Ce processus pourrait ainsi illustrer ce que William James appelait déjà une "ouverture à une autre forme de réalité", sans que cela implique une rupture délirante, mais plutôt une variation d’état mental favorisant la structuration d’une signification nouvelle. Il ne s'agit pas d’un déraisonnement, mais d’un événement neuro-émotionnel doté d’une forte charge interprétative, souvent vécu comme initiatique ou fondateur.

Chamanisme, transe et architecture symbolique

Les pratiques chamaniques, observées dans de nombreuses cultures traditionnelles (Amazonie, Sibérie, Mongolie, Afrique subsaharienne...), offrent un cadre d’analyse particulièrement éclairant pour comprendre la fonction symbolique de la conscience dans les états modifiés. Le chaman, figure centrale, agit comme médiateur entre les mondes visibles et invisibles, en mobilisant des états de transe, induits ou non par des substances psychotropes.

Transe sans substance

De nombreuses traditions chamaniques déclenchent la transe par des moyens non chimiques :

  • Rythmes répétitifs (tambours, chants, danses),

  • Jeûne, privation sensorielle, ou hyperventilation,

  • Narration mythique et imagerie guidée.

Ces techniques provoquent un état de dissociation contrôlée, où le sujet entre dans un champ perceptif symbolique, souvent peuplé d’animaux totems, d’ancêtres ou de forces naturelles personnifiées. Le contenu est culturellement structuré mais émotionnellement intense — il permet souvent une reconstruction psychique, une guérison symbolique ou une résolution de conflit intérieur.

Usage rituel de substances

Certaines traditions (par ex. l’ayahuasca en Amazonie, le peyotl chez les Huichol, le soma dans le Rig-Véda indien) utilisent des substances psychotropes dans un cadre rituel strictement codifié :

  • Présence d’un officiant (chaman, guérisseur),

  • Musique ou chants rituels (icaros),

  • Préparation mentale et corporelle,

  • Grille d’interprétation collective.

L’usage du psychotrope n’est pas « récréatif » : il sert à activer la mémoire symbolique collective, à projeter les contenus inconscients dans une forme lisible, à réorienter l’identité. Comme le dit l’anthropologue Michael Harner :

« Le chaman utilise un système de navigation symbolique dans un univers sensoriellement augmenté. »

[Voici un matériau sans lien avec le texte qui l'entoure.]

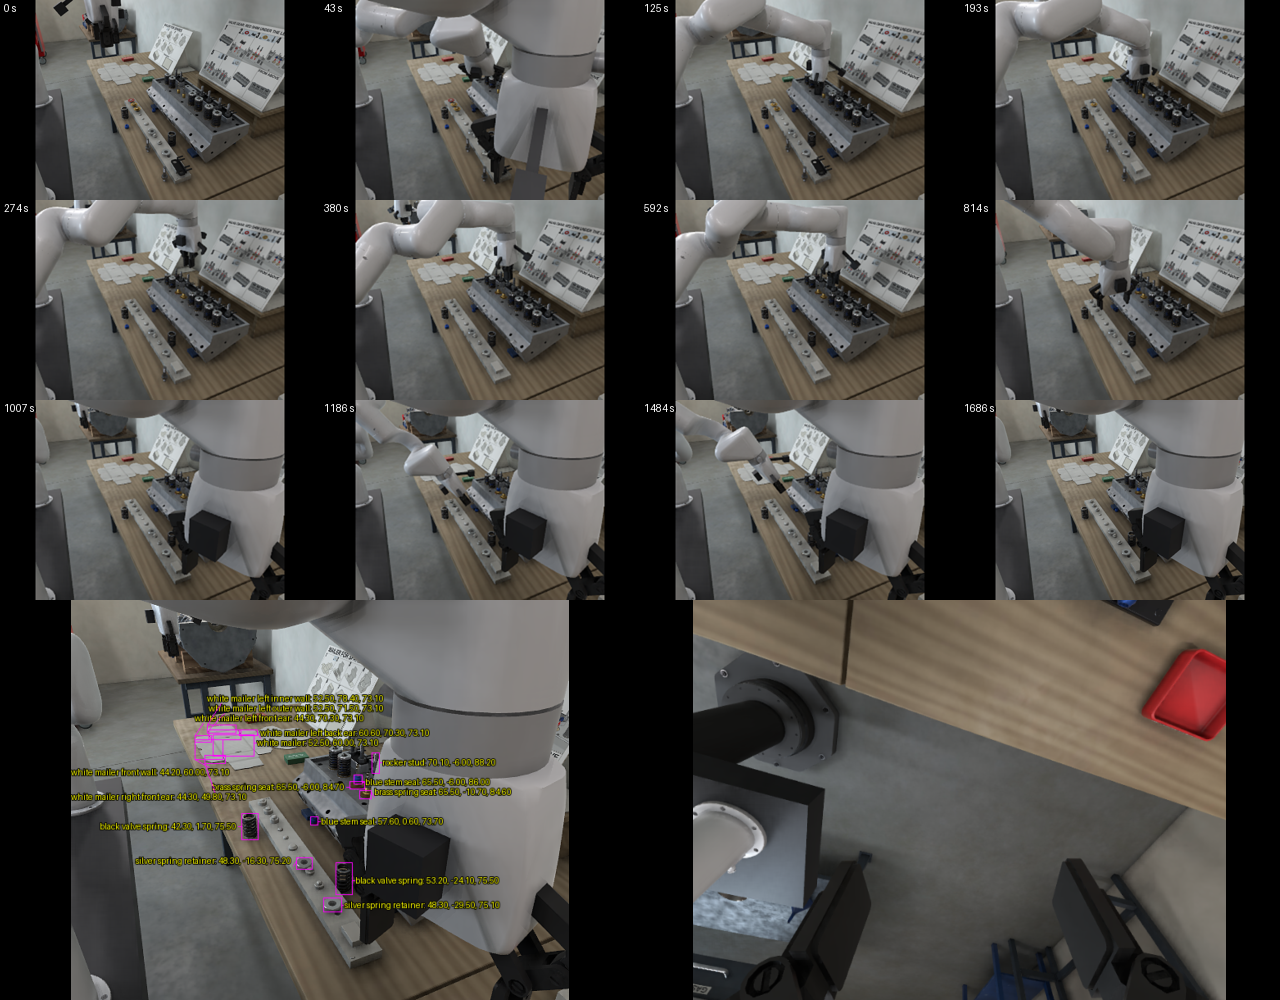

Représentation et transcendance

Dans tous les cas, la fonction projective de la conscience est au centre : le vécu émotionnel est encadré par des récits, des visions, des figures archétypales. Le sujet traverse alors une expérience de transformation, vécue comme une rencontre avec le sacré, avec un « au-delà » personnel et culturel. Cette expérience est sensorielle, narrative, symbolique, et neurochimique à la fois.

Les chamans ne distinguent pas nettement entre hallucination, vision spirituelle et réalité extérieure. Ce flou assumé constitue une autre manière de penser la plasticité du réel, à laquelle les sciences cognitives contemporaines commencent à s’intéresser, notamment à travers les théories de la perception prédictive et des modèles génératifs (Friston, 2010).